Искатель. 1993. Выпуск №6 - Дар Фредерик (версия книг TXT, FB2) 📗
Жилище пока безмолвствует. На ногах лишь кухарка. И зря, учитывая качество ее стряпни.
Я иду под окно Берю, бикоз в нем горит свет. Подбираю камешек и ловко пуляю им в стекло. Ряшка Толстого не заставляет себя долго ждать. Я прикладываю палец перпендикулярно к губам и делаю ему знак валить вниз.
Жду его на бельведере замка. Вокруг вековые деревья с величественными кронами. Отсюда открывается изумительная панорама: передо мной гладь озера и волнистый силуэт окрестных холмов. Этот шотландский пейзаж поэтичен, сдержан и меланхоличен. В зарослях камыша, окаймляющего озеро, резвятся дикие гуси.
Появляется Берюрье Храбрый, на ходу застегивая ширинку. На нем рыбацкие сапоги и старый позеленевший шляпой. Под мышкой он держит удочки, а деснами жует свой первый за день пелик.
— Уже на ногах? — удивляется он.
— Ты идешь на рыбалку? — спрашиваю я.
— Нет, это я иду на рыбалку, — говорит Громила.
И давай ржать.
— Как в том анекдоте о глухом, да, дружище?
У него сегодня хорошее настроение. Никаких следов похмелья. Он свеж, как форель, которую надеется поймать. Свеж, если забыть о щетине, нечистоплотности, налитых кровью глазах.
— Слушай, — шепчет он, — как ты смог свалить из этой хаты? Ведь дверища заложена стулом.
— Я превратился в призрак, как один мой знакомый балабол, и легко прошел сквозь стены.

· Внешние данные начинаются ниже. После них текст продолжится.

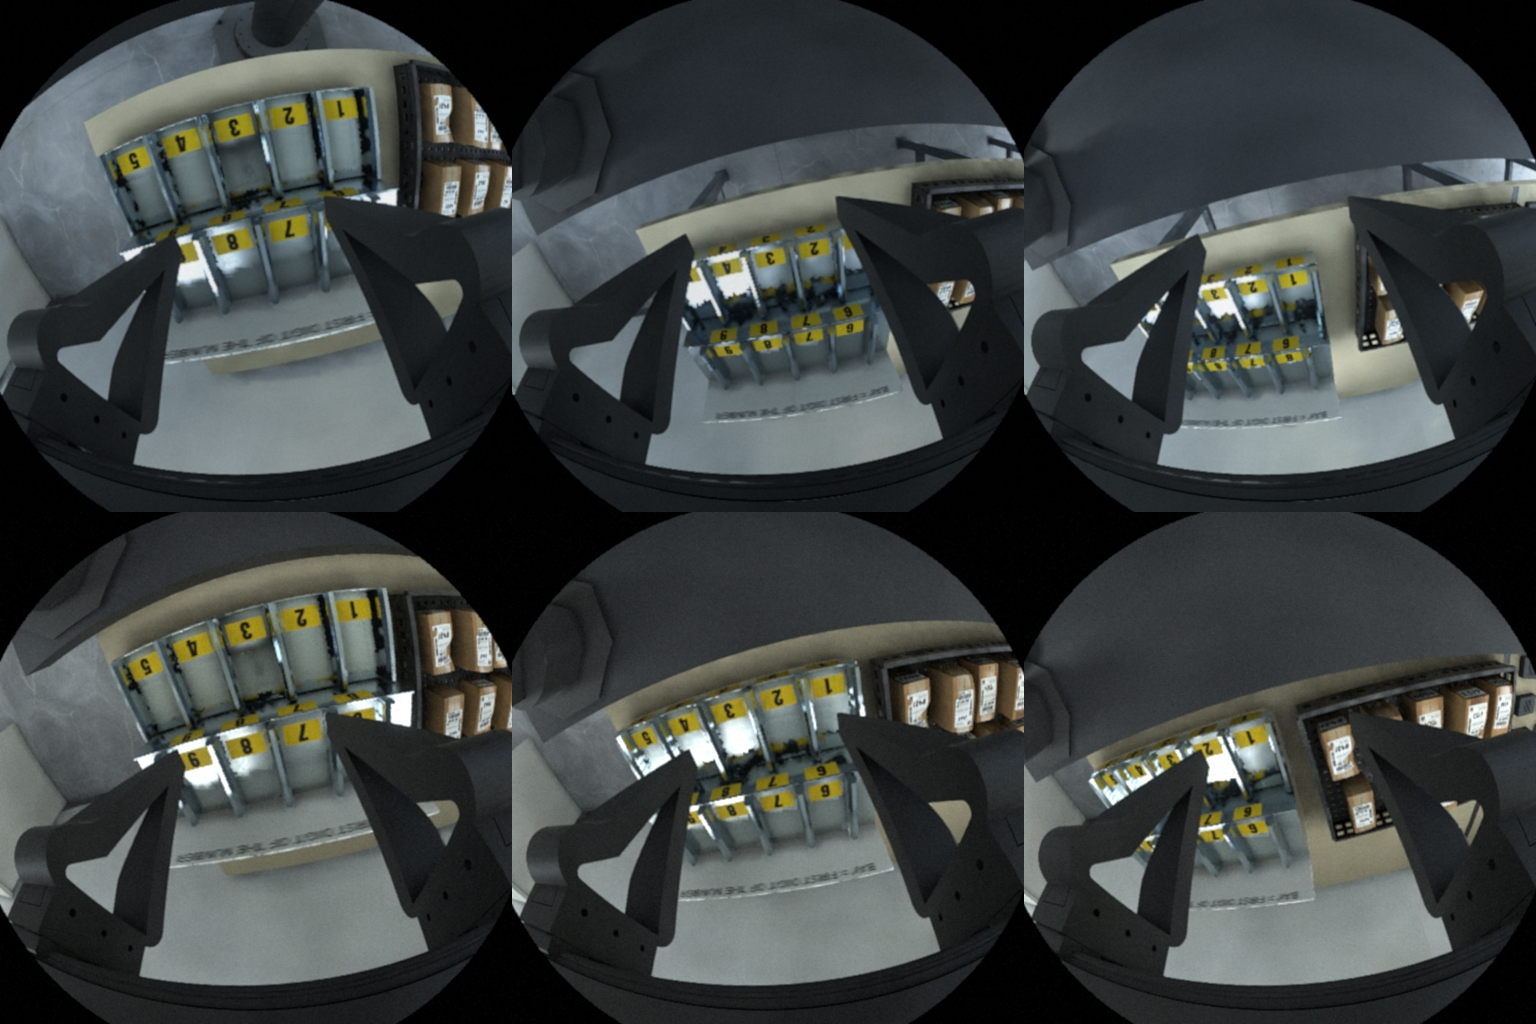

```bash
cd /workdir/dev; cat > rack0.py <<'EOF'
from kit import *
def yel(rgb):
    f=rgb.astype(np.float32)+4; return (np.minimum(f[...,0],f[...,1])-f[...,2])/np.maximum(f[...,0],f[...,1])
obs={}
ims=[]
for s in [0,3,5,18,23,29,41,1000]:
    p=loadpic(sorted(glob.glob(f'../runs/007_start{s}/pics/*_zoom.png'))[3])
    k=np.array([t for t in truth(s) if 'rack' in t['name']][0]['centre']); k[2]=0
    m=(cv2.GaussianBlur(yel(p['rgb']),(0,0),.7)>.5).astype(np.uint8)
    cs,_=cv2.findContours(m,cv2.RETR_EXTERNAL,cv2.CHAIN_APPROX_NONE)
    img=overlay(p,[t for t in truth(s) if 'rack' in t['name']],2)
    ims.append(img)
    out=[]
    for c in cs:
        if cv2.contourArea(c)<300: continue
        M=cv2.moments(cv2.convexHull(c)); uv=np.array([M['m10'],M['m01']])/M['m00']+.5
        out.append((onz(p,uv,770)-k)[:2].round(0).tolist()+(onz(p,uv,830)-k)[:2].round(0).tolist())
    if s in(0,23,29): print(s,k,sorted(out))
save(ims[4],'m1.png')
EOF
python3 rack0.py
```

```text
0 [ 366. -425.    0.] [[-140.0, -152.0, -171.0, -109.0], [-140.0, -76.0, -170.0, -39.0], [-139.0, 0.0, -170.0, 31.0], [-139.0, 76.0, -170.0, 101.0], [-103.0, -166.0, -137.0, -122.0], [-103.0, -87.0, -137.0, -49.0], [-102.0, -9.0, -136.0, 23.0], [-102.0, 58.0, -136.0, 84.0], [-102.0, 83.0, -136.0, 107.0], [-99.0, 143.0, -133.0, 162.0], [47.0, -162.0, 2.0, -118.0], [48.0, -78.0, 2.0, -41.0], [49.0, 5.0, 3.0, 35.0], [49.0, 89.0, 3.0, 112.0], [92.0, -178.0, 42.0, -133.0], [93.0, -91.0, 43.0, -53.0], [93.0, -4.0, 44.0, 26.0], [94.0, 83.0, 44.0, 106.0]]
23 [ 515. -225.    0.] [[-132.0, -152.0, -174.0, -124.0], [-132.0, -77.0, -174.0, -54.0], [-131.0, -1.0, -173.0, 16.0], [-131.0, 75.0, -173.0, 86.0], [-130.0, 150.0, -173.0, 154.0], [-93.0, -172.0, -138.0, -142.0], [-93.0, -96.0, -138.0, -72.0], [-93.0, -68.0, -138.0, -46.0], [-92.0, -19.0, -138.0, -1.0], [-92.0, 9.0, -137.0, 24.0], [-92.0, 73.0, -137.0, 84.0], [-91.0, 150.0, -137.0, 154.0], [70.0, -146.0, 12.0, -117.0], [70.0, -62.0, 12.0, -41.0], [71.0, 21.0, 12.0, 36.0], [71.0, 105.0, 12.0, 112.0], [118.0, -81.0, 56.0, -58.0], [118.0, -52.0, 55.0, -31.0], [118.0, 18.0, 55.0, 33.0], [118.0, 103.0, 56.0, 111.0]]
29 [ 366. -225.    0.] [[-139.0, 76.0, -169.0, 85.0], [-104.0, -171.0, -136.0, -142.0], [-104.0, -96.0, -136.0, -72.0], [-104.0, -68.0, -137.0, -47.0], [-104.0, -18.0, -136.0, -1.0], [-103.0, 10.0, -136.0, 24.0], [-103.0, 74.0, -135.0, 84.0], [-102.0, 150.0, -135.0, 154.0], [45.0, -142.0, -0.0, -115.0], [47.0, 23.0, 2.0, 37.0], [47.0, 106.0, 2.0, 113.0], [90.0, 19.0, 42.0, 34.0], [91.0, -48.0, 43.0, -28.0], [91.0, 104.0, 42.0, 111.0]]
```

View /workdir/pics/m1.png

Он пожимает своими замечательными плечами безработного грузчика.
— Не вешай мне на уши лапшу. Ты думаешь, что из-за твоего чувственного амура я потеряю чувство юмора?
Довольный своим каламбуром (результат содружества Пегаса и крестьянской телеги), он подпускает в утренний воздух немного интимного аромата и вздыхает.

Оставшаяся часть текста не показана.